オンライン診療受診施設の広告については、省令で▽同施設が医療を提供するものではない旨を患者が理解できる方法で明示▽医療に関する適切な選択が阻害される恐れが少ない事項の広告─のいずれも満たす場合に可能とする。

この日の会合では、医療関係団体の代表委員を中心に、オンライン診療受診施設の設置への営利企業の参入や、都道府県による指導監督の実効性に対する懸念が示された。

これに対し、厚労省の森光敬子医政局長はオンライン診療について、今後、地域の医療提供体制を確保する観点から「必須になってくる」ため、法改正で位置づけを明確にしたと説いた上で、「指針(局長通知)を基準(省令)に引き上げることで、どこの医療機関がどのようにオンライン診療を行っているのか見える化し、不適切な場合は、行政として指導できるようにした」と理解を求めた。

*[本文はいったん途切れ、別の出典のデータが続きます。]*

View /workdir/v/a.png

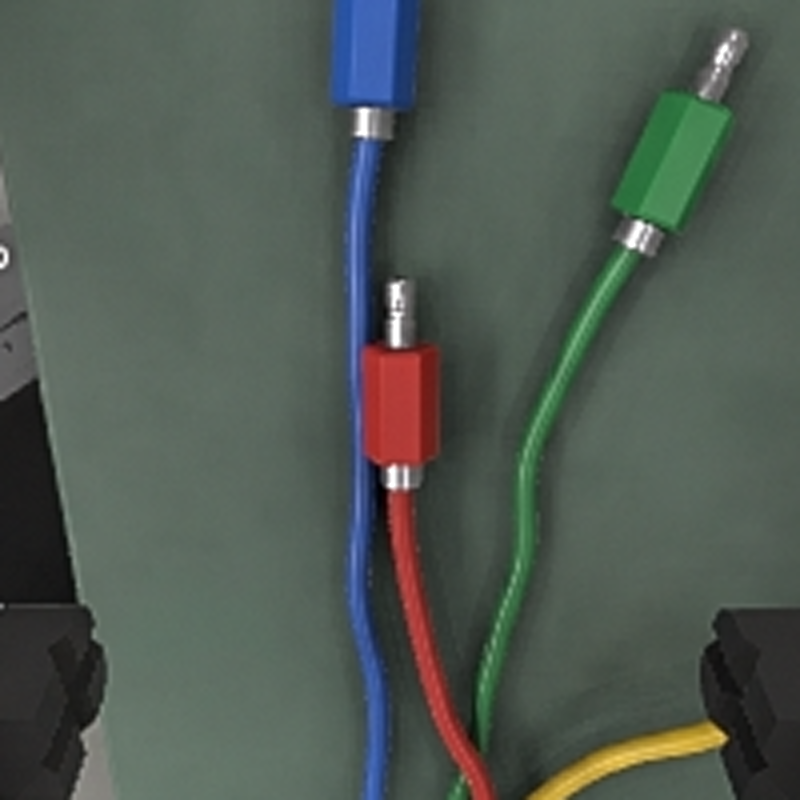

健保連の米川副会長は、オンライン診療受診施設について、公民館や郵便局に加え、駅ナカのブースや街中に民間企業が設置するなど、様々な形態が想定されるとし、「事務局は事例をしっかり集め、トラブルに対処しながら好事例を横展開するなど、得られた知見をアップデートして提供することが重要だ」と指摘した。

また、今後、患者がオンライン診療受診施設から、設備の利用料などの費用の支払いを求められることが想定されるため、「わかりやすい表示や支払方法について、運用を工夫してほしい」と求めた。

永井幸子委員(連合総合政策推進局長)は、無人のオンライン診療受診施設を念頭に、「医療廃棄物の取り扱いを含めた衛生保持や安全性、プライバシーやセキュリティーの確保などが担保されるよう、ガイドラインなどでしっかり示すべきだ」と述べた。